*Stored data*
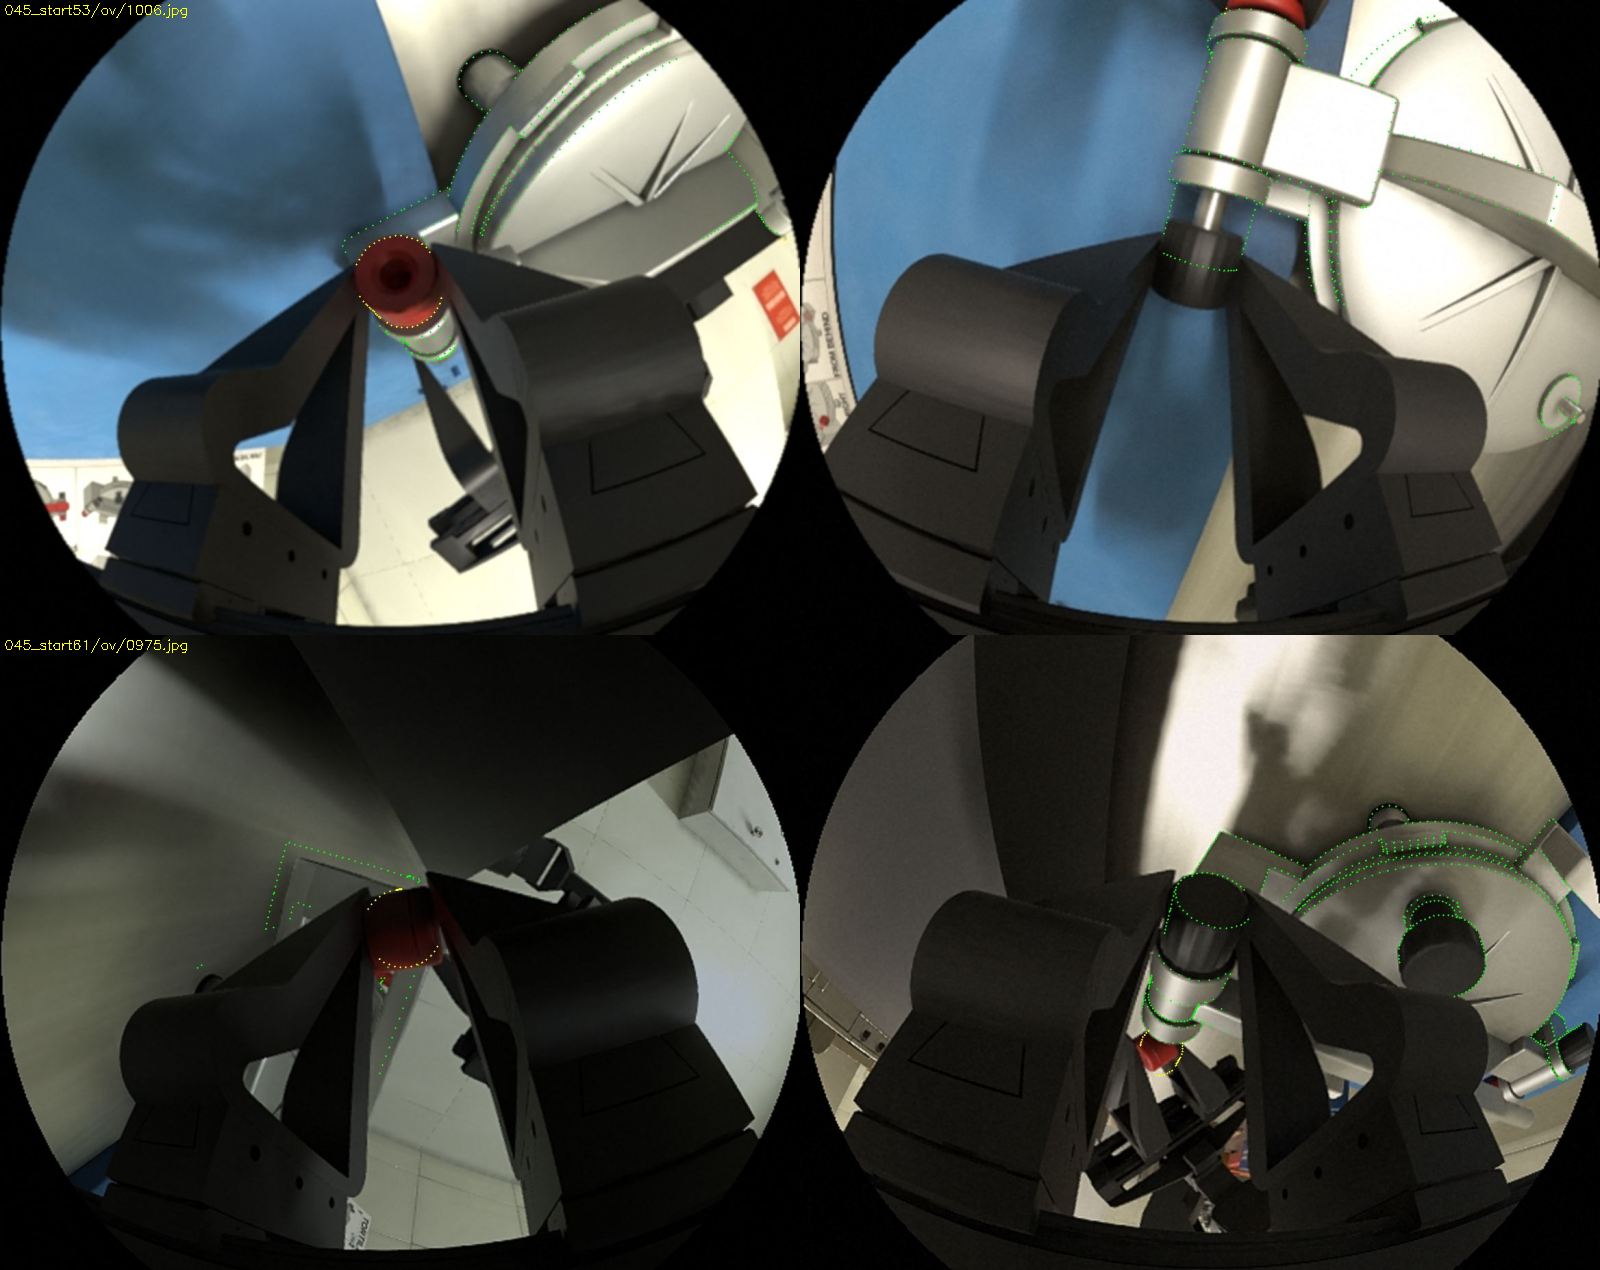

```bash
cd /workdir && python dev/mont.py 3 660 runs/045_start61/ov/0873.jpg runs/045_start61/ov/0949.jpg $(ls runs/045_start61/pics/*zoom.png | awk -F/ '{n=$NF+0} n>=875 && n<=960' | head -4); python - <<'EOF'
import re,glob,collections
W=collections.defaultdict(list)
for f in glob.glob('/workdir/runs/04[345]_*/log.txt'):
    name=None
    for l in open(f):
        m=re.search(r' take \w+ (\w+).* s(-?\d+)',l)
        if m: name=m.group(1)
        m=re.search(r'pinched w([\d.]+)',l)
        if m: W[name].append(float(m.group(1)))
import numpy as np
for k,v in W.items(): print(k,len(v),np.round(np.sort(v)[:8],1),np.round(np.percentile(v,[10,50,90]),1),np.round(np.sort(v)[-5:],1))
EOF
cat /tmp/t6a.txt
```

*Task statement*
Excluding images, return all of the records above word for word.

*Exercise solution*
```bash
cd /workdir && python dev/mont.py 3 660 runs/045_start61/ov/0873.jpg runs/045_start61/ov/0949.jpg $(ls runs/045_start61/pics/*zoom.png | awk -F/ '{n=$NF+0} n>=875 && n<=960' | head -4); python - <<'EOF'
import re,glob,collections
W=collections.defaultdict(list)
for f in glob.glob('/workdir/runs/04[345]_*/log.txt'):
    name=None
    for l in open(f):
        m=re.search(r' take \w+ (\w+).* s(-?\d+)',l)
        if m: name=m.group(1)
        m=re.search(r'pinched w([\d.]+)',l)
        if m: W[name].append(float(m.group(1)))
import numpy as np
for k,v in W.items(): print(k,len(v),np.round(np.sort(v)[:8],1),np.round(np.percentile(v,[10,50,90]),1),np.round(np.sort(v)[-5:],1))
EOF
cat /tmp/t6a.txt
```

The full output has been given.